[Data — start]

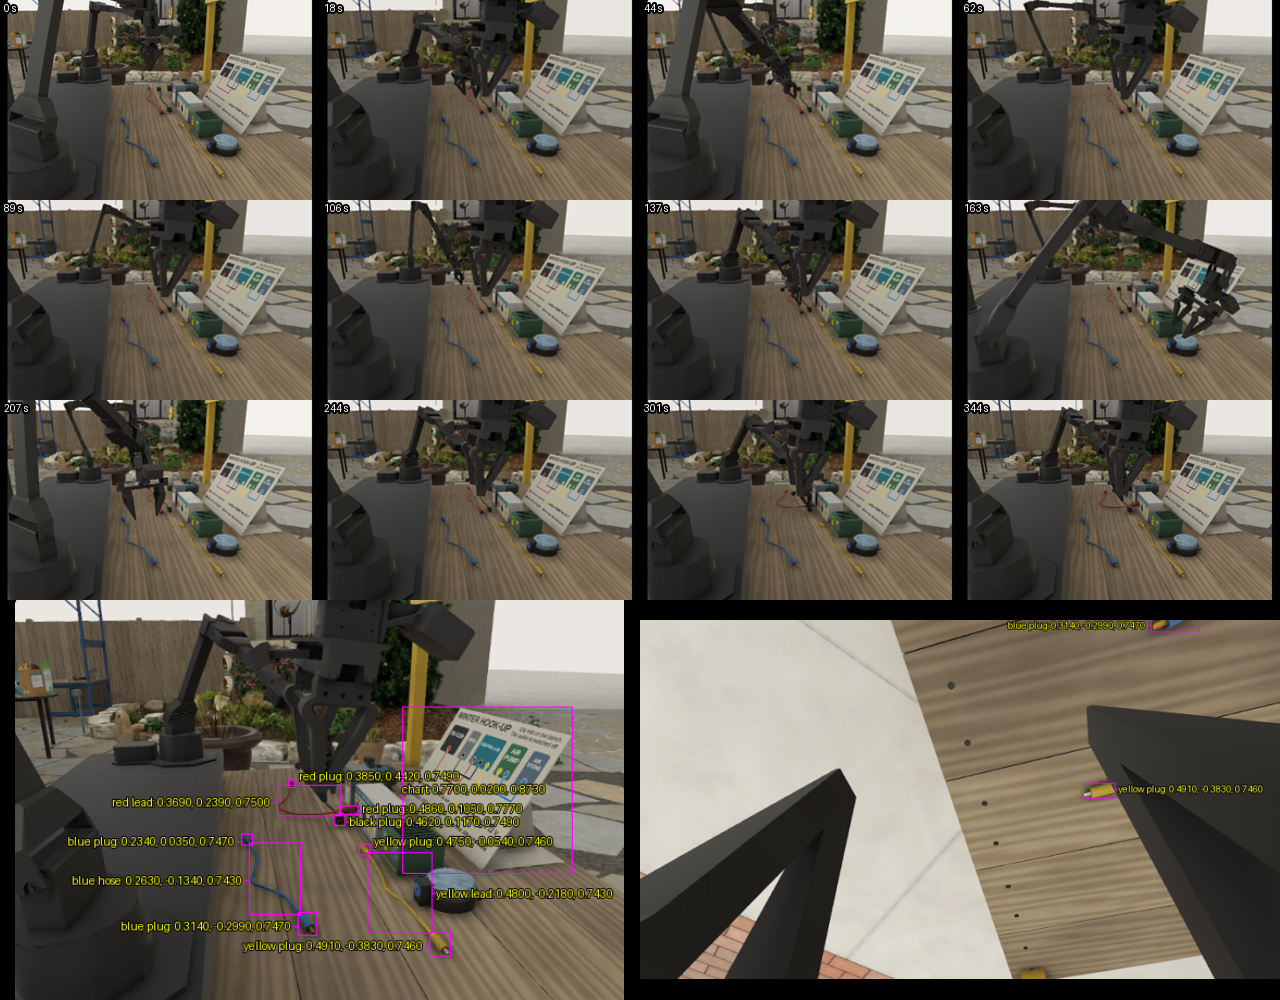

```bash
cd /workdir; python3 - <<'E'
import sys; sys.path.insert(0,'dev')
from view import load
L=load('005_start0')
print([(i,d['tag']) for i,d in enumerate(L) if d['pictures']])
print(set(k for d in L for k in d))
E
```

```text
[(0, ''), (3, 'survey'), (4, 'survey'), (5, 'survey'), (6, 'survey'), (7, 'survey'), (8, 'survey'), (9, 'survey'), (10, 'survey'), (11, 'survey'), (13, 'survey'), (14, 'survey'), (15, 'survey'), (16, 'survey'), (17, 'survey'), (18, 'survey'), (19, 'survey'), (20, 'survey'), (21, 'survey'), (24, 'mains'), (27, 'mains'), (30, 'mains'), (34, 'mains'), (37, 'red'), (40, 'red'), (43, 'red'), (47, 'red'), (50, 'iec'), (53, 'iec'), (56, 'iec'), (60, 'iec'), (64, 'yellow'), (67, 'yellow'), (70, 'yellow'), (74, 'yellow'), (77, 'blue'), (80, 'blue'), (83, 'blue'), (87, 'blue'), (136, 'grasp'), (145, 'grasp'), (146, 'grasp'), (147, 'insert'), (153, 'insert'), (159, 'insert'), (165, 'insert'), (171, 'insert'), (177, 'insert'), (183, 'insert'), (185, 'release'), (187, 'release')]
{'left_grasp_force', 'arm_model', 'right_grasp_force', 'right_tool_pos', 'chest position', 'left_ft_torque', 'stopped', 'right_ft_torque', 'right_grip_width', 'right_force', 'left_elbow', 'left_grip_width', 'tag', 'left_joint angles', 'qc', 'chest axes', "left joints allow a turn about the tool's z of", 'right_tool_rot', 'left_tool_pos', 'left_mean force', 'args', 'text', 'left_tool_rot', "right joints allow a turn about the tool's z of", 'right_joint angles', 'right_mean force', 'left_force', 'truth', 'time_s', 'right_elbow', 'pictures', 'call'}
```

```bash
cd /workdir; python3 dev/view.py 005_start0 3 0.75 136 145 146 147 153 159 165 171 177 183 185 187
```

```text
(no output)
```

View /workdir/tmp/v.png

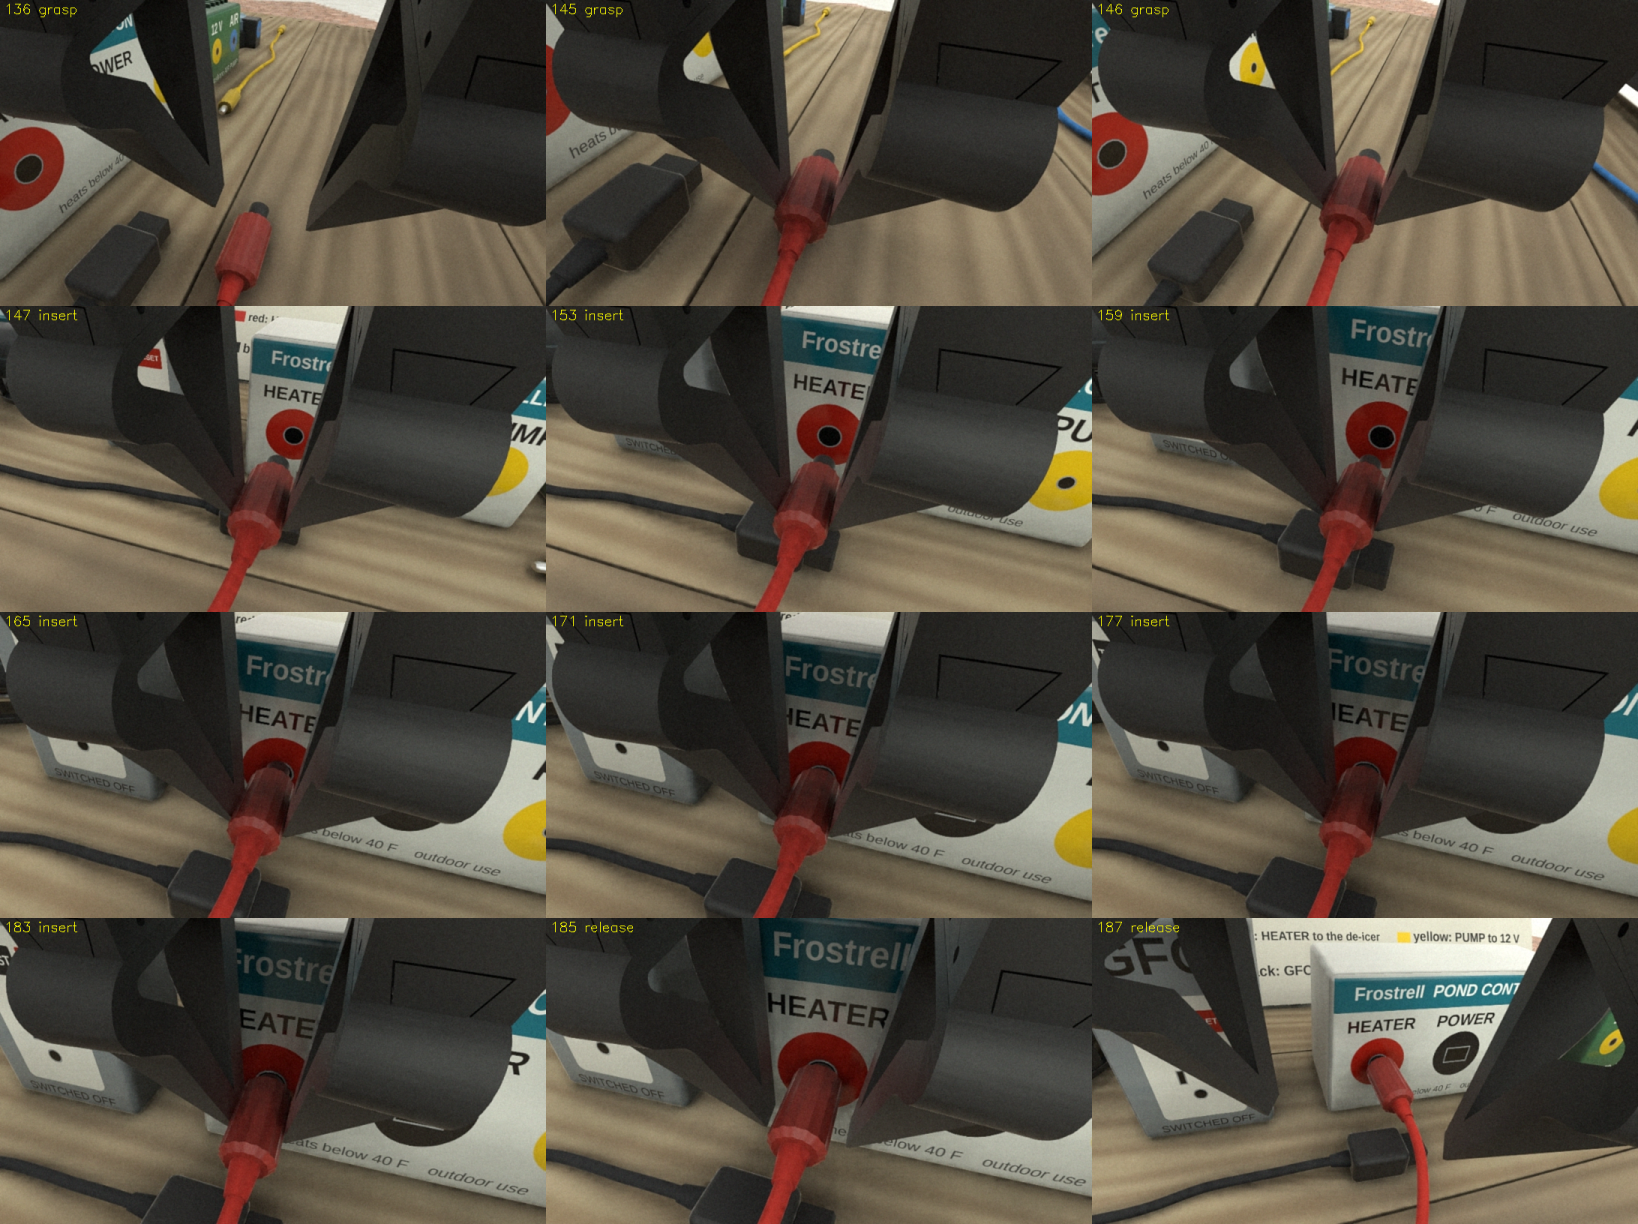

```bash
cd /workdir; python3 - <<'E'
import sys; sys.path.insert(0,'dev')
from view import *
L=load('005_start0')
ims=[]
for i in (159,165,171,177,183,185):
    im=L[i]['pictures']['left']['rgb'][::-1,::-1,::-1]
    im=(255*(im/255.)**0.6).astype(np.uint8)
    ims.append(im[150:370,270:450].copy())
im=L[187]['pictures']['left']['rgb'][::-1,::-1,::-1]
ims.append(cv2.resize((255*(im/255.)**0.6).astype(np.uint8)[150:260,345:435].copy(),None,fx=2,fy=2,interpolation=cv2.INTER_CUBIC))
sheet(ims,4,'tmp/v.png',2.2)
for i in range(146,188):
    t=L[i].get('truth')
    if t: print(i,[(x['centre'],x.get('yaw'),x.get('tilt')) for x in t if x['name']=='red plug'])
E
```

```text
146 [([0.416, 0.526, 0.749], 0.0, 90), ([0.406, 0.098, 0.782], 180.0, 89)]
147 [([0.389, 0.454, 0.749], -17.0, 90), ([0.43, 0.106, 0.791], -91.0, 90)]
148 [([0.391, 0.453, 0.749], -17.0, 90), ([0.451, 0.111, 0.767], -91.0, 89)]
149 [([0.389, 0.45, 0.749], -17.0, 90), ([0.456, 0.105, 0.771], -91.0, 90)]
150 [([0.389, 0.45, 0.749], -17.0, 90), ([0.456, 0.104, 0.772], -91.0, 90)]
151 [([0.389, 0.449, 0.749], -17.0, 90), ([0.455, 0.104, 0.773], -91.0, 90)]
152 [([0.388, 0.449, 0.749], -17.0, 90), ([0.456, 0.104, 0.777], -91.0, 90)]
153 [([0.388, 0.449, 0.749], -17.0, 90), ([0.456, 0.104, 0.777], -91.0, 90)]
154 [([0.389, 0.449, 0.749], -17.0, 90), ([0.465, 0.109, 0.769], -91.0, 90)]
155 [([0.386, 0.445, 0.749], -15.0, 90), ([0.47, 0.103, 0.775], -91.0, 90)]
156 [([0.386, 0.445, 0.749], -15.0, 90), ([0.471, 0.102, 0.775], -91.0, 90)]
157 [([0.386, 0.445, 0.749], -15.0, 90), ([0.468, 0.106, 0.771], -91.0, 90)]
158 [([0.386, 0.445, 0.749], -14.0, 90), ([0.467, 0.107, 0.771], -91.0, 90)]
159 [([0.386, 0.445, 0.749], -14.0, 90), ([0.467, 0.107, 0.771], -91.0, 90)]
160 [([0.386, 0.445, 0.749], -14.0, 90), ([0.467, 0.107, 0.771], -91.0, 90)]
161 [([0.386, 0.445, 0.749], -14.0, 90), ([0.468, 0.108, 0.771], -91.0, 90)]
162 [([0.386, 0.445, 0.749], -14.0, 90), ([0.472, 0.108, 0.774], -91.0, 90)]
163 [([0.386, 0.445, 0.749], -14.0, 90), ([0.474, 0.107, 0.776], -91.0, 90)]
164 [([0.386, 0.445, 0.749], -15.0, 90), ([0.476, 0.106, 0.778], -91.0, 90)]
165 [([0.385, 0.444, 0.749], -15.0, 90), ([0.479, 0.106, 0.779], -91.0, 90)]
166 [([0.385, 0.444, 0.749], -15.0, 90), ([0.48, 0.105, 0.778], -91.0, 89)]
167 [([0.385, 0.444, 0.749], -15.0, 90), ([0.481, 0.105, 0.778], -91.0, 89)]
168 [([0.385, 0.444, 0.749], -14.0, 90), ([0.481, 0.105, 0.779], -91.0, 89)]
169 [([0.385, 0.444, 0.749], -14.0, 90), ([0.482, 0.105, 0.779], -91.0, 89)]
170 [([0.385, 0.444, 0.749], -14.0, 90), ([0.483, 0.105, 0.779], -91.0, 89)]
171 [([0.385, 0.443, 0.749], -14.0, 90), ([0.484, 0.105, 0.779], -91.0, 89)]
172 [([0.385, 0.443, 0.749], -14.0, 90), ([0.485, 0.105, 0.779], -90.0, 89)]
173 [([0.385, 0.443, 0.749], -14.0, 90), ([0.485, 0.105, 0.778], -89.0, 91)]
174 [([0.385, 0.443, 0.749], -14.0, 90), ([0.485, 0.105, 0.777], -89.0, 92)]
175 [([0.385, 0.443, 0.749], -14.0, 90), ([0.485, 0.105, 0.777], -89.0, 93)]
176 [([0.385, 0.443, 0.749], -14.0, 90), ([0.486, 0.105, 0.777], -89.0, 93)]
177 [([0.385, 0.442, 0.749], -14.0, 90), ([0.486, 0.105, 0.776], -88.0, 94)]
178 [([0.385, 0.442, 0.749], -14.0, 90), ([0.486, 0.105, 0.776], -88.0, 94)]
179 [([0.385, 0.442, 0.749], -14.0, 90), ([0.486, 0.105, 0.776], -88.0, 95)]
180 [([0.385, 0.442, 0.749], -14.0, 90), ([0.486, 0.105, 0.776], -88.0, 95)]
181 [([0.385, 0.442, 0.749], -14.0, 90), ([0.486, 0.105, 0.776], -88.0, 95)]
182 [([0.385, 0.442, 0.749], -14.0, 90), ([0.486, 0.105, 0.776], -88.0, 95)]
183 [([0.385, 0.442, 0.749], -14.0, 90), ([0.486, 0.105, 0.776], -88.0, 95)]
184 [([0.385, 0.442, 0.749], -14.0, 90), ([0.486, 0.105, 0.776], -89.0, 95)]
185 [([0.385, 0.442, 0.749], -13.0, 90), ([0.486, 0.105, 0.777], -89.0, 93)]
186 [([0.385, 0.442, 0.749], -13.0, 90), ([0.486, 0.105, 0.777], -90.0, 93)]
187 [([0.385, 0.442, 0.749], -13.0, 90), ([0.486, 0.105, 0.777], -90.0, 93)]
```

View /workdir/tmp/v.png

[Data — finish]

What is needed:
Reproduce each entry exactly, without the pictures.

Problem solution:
```bash
cd /workdir; python3 - <<'E'
import sys; sys.path.insert(0,'dev')
from view import load
L=load('005_start0')
print([(i,d['tag']) for i,d in enumerate(L) if d['pictures']])
print(set(k for d in L for k in d))
E
```

```text
[(0, ''), (3, 'survey'), (4, 'survey'), (5, 'survey'), (6, 'survey'), (7, 'survey'), (8, 'survey'), (9, 'survey'), (10, 'survey'), (11, 'survey'), (13, 'survey'), (14, 'survey'), (15, 'survey'), (16, 'survey'), (17, 'survey'), (18, 'survey'), (19, 'survey'), (20, 'survey'), (21, 'survey'), (24, 'mains'), (27, 'mains'), (30, 'mains'), (34, 'mains'), (37, 'red'), (40, 'red'), (43, 'red'), (47, 'red'), (50, 'iec'), (53, 'iec'), (56, 'iec'), (60, 'iec'), (64, 'yellow'), (67, 'yellow'), (70, 'yellow'), (74, 'yellow'), (77, 'blue'), (80, 'blue'), (83, 'blue'), (87, 'blue'), (136, 'grasp'), (145, 'grasp'), (146, 'grasp'), (147, 'insert'), (153, 'insert'), (159, 'insert'), (165, 'insert'), (171, 'insert'), (177, 'insert'), (183, 'insert'), (185, 'release'), (187, 'release')]
{'left_grasp_force', 'arm_model', 'right_grasp_force', 'right_tool_pos', 'chest position', 'left_ft_torque', 'stopped', 'right_ft_torque', 'right_grip_width', 'right_force', 'left_elbow', 'left_grip_width', 'tag', 'left_joint angles', 'qc', 'chest axes', "left joints allow a turn about the tool's z of", 'right_tool_rot', 'left_tool_pos', 'left_mean force', 'args', 'text', 'left_tool_rot', "right joints allow a turn about the tool's z of", 'right_joint angles', 'right_mean force', 'left_force', 'truth', 'time_s', 'right_elbow', 'pictures', 'call'}
```

```bash
cd /workdir; python3 dev/view.py 005_start0 3 0.75 136 145 146 147 153 159 165 171 177 183 185 187
```

```text
(no output)
```

View /workdir/tmp/v.png


```bash
cd /workdir; python3 - <<'E'
import sys; sys.path.insert(0,'dev')
from view import *
L=load('005_start0')
ims=[]
for i in (159,165,171,177,183,185):
    im=L[i]['pictures']['left']['rgb'][::-1,::-1,::-1]
    im=(255*(im/255.)**0.6).astype(np.uint8)
    ims.append(im[150:370,270:450].copy())
im=L[187]['pictures']['left']['rgb'][::-1,::-1,::-1]
ims.append(cv2.resize((255*(im/255.)**0.6).astype(np.uint8)[150:260,345:435].copy(),None,fx=2,fy=2,interpolation=cv2.INTER_CUBIC))
sheet(ims,4,'tmp/v.png',2.2)
for i in range(146,188):
    t=L[i].get('truth')
    if t: print(i,[(x['centre'],x.get('yaw'),x.get('tilt')) for x in t if x['name']=='red plug'])
E
```

```text
146 [([0.416, 0.526, 0.749], 0.0, 90), ([0.406, 0.098, 0.782], 180.0, 89)]
147 [([0.389, 0.454, 0.749], -17.0, 90), ([0.43, 0.106, 0.791], -91.0, 90)]
148 [([0.391, 0.453, 0.749], -17.0, 90), ([0.451, 0.111, 0.767], -91.0, 89)]
149 [([0.389, 0.45, 0.749], -17.0, 90), ([0.456, 0.105, 0.771], -91.0, 90)]
150 [([0.389, 0.45, 0.749], -17.0, 90), ([0.456, 0.104, 0.772], -91.0, 90)]
151 [([0.389, 0.449, 0.749], -17.0, 90), ([0.455, 0.104, 0.773], -91.0, 90)]
152 [([0.388, 0.449, 0.749], -17.0, 90), ([0.456, 0.104, 0.777], -91.0, 90)]
153 [([0.388, 0.449, 0.749], -17.0, 90), ([0.456, 0.104, 0.777], -91.0, 90)]
154 [([0.389, 0.449, 0.749], -17.0, 90), ([0.465, 0.109, 0.769], -91.0, 90)]
155 [([0.386, 0.445, 0.749], -15.0, 90), ([0.47, 0.103, 0.775], -91.0, 90)]
156 [([0.386, 0.445, 0.749], -15.0, 90), ([0.471, 0.102, 0.775], -91.0, 90)]
157 [([0.386, 0.445, 0.749], -15.0, 90), ([0.468, 0.106, 0.771], -91.0, 90)]
158 [([0.386, 0.445, 0.749], -14.0, 90), ([0.467, 0.107, 0.771], -91.0, 90)]
159 [([0.386, 0.445, 0.749], -14.0, 90), ([0.467, 0.107, 0.771], -91.0, 90)]
160 [([0.386, 0.445, 0.749], -14.0, 90), ([0.467, 0.107, 0.771], -91.0, 90)]
161 [([0.386, 0.445, 0.749], -14.0, 90), ([0.468, 0.108, 0.771], -91.0, 90)]
162 [([0.386, 0.445, 0.749], -14.0, 90), ([0.472, 0.108, 0.774], -91.0, 90)]
163 [([0.386, 0.445, 0.749], -14.0, 90), ([0.474, 0.107, 0.776], -91.0, 90)]
164 [([0.386, 0.445, 0.749], -15.0, 90), ([0.476, 0.106, 0.778], -91.0, 90)]
165 [([0.385, 0.444, 0.749], -15.0, 90), ([0.479, 0.106, 0.779], -91.0, 90)]
166 [([0.385, 0.444, 0.749], -15.0, 90), ([0.48, 0.105, 0.778], -91.0, 89)]
167 [([0.385, 0.444, 0.749], -15.0, 90), ([0.481, 0.105, 0.778], -91.0, 89)]
168 [([0.385, 0.444, 0.749], -14.0, 90), ([0.481, 0.105, 0.779], -91.0, 89)]
169 [([0.385, 0.444, 0.749], -14.0, 90), ([0.482, 0.105, 0.779], -91.0, 89)]
170 [([0.385, 0.444, 0.749], -14.0, 90), ([0.483, 0.105, 0.779], -91.0, 89)]
171 [([0.385, 0.443, 0.749], -14.0, 90), ([0.484, 0.105, 0.779], -91.0, 89)]
172 [([0.385, 0.443, 0.749], -14.0, 90), ([0.485, 0.105, 0.779], -90.0, 89)]
173 [([0.385, 0.443, 0.749], -14.0, 90), ([0.485, 0.105, 0.778], -89.0, 91)]
174 [([0.385, 0.443, 0.749], -14.0, 90), ([0.485, 0.105, 0.777], -89.0, 92)]
175 [([0.385, 0.443, 0.749], -14.0, 90), ([0.485, 0.105, 0.777], -89.0, 93)]
176 [([0.385, 0.443, 0.749], -14.0, 90), ([0.486, 0.105, 0.777], -89.0, 93)]
177 [([0.385, 0.442, 0.749], -14.0, 90), ([0.486, 0.105, 0.776], -88.0, 94)]
178 [([0.385, 0.442, 0.749], -14.0, 90), ([0.486, 0.105, 0.776], -88.0, 94)]
179 [([0.385, 0.442, 0.749], -14.0, 90), ([0.486, 0.105, 0.776], -88.0, 95)]
180 [([0.385, 0.442, 0.749], -14.0, 90), ([0.486, 0.105, 0.776], -88.0, 95)]
181 [([0.385, 0.442, 0.749], -14.0, 90), ([0.486, 0.105, 0.776], -88.0, 95)]
182 [([0.385, 0.442, 0.749], -14.0, 90), ([0.486, 0.105, 0.776], -88.0, 95)]
183 [([0.385, 0.442, 0.749], -14.0, 90), ([0.486, 0.105, 0.776], -88.0, 95)]
184 [([0.385, 0.442, 0.749], -14.0, 90), ([0.486, 0.105, 0.776], -89.0, 95)]
185 [([0.385, 0.442, 0.749], -13.0, 90), ([0.486, 0.105, 0.777], -89.0, 93)]
186 [([0.385, 0.442, 0.749], -13.0, 90), ([0.486, 0.105, 0.777], -90.0, 93)]
187 [([0.385, 0.442, 0.749], -13.0, 90), ([0.486, 0.105, 0.777], -90.0, 93)]
```

View /workdir/tmp/v.png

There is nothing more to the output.